What does it mean to you—either professionally or personally—to be part of the writing project?

"Coming to the writing project is like coming home to a family that cares as much as I do about the work I do."

Pen Campbell, teacher-consultant, Third Coast Writing Project, Michigan

"Being part of the writing project reaffirms that teaching is a noble profession."

George Seaman, teacher-consultant, Kennesaw Mountain Writing Project, Georgia

"Being part of the writing project means to be given a new life. You need to do well by it."

Jane Juska, teacher-consultant, Bay Area Writing Project, California

"Being part of the writing project means having the opportunity to shape yourself into the kind of teacher you want to be.

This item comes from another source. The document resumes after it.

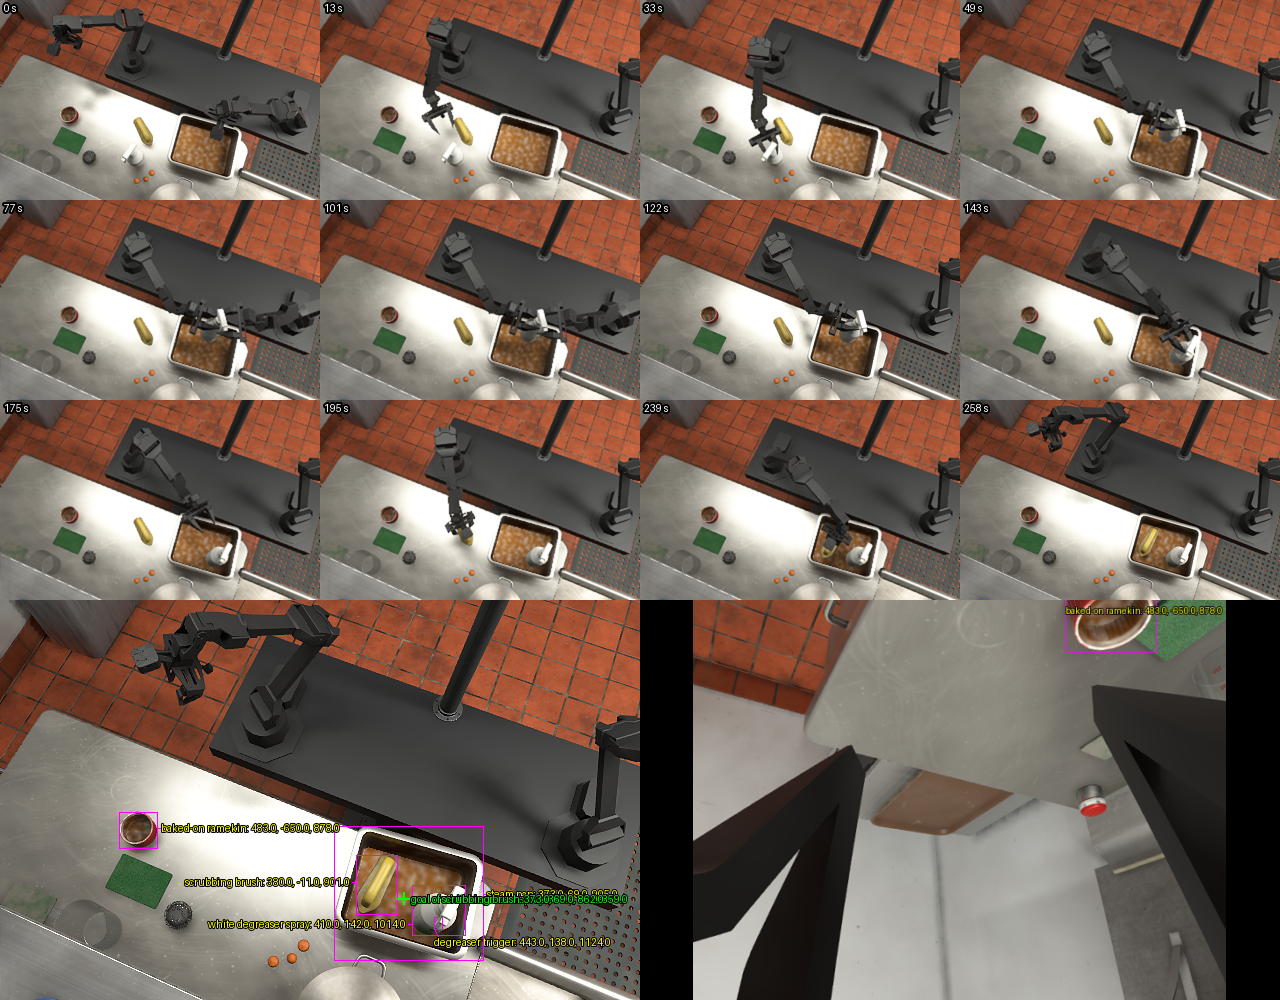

Teachers come to the writing project having little support, often few resources, and sometimes facing active opposition. The writing project fills these voids and gives teachers the necessary resources to shape themselves into the teachers they want to be."

Kathleen O'Shaughnessy, co-director, National Writing Project of Acadiana, Louisiana

"It means being part of a network of professionals who are there to support me at the local, state, and national level to help my students find their voices through writing."

Dolores S. Perez, teacher-consultant, Sabal Palms Writing Project, Texas

"It means you're home."

Britton Gildersleeve, director, Oklahoma State University Writing Project

"It means plugging into a network of really good, highly motivated teachers who keep me motivated about the work I do."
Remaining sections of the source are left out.